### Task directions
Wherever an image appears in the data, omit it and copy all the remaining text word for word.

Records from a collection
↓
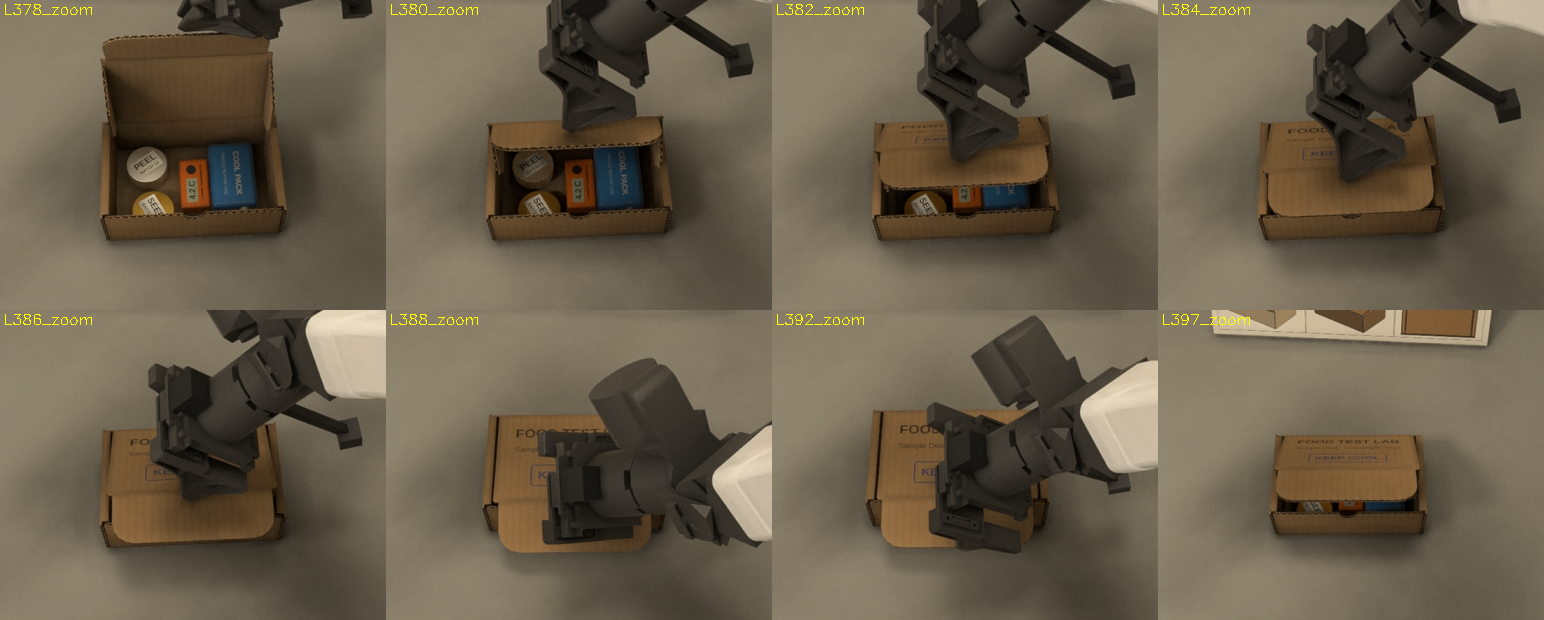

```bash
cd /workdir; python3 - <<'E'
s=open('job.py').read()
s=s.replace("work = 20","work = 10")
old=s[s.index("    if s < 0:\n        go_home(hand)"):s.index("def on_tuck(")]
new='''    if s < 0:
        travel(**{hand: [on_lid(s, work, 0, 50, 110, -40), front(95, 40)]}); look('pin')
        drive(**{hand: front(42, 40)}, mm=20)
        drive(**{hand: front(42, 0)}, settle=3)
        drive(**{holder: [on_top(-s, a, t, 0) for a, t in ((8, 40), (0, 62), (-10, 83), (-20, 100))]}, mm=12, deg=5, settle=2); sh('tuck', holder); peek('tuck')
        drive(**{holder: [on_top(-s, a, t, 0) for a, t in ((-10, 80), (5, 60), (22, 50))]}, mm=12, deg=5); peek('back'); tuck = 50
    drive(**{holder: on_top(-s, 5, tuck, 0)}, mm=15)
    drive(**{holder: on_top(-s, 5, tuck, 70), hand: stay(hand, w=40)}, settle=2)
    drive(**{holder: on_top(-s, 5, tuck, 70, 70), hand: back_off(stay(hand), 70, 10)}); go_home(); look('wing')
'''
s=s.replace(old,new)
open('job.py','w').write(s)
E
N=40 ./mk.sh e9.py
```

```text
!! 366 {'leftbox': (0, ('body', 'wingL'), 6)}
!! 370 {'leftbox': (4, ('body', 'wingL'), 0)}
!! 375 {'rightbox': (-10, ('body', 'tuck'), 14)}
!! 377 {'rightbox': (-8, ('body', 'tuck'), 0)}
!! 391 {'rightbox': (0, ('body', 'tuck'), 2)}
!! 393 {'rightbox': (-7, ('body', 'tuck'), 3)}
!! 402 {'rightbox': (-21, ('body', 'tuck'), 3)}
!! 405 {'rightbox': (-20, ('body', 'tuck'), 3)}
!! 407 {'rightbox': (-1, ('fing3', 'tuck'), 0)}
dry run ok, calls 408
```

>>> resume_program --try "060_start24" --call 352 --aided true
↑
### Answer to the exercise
```bash
cd /workdir; python3 - <<'E'
s=open('job.py').read()
s=s.replace("work = 20","work = 10")
old=s[s.index("    if s < 0:\n        go_home(hand)"):s.index("def on_tuck(")]
new='''    if s < 0:
        travel(**{hand: [on_lid(s, work, 0, 50, 110, -40), front(95, 40)]}); look('pin')
        drive(**{hand: front(42, 40)}, mm=20)
        drive(**{hand: front(42, 0)}, settle=3)
        drive(**{holder: [on_top(-s, a, t, 0) for a, t in ((8, 40), (0, 62), (-10, 83), (-20, 100))]}, mm=12, deg=5, settle=2); sh('tuck', holder); peek('tuck')
        drive(**{holder: [on_top(-s, a, t, 0) for a, t in ((-10, 80), (5, 60), (22, 50))]}, mm=12, deg=5); peek('back'); tuck = 50
    drive(**{holder: on_top(-s, 5, tuck, 0)}, mm=15)
    drive(**{holder: on_top(-s, 5, tuck, 70), hand: stay(hand, w=40)}, settle=2)
    drive(**{holder: on_top(-s, 5, tuck, 70, 70), hand: back_off(stay(hand), 70, 10)}); go_home(); look('wing')
'''
s=s.replace(old,new)
open('job.py','w').write(s)
E
N=40 ./mk.sh e9.py
```

```text
!! 366 {'leftbox': (0, ('body', 'wingL'), 6)}
!! 370 {'leftbox': (4, ('body', 'wingL'), 0)}
!! 375 {'rightbox': (-10, ('body', 'tuck'), 14)}
!! 377 {'rightbox': (-8, ('body', 'tuck'), 0)}
!! 391 {'rightbox': (0, ('body', 'tuck'), 2)}
!! 393 {'rightbox': (-7, ('body', 'tuck'), 3)}
!! 402 {'rightbox': (-21, ('body', 'tuck'), 3)}
!! 405 {'rightbox': (-20, ('body', 'tuck'), 3)}
!! 407 {'rightbox': (-1, ('fing3', 'tuck'), 0)}
dry run ok, calls 408
```

>>> resume_program --try "060_start24" --call 352 --aided true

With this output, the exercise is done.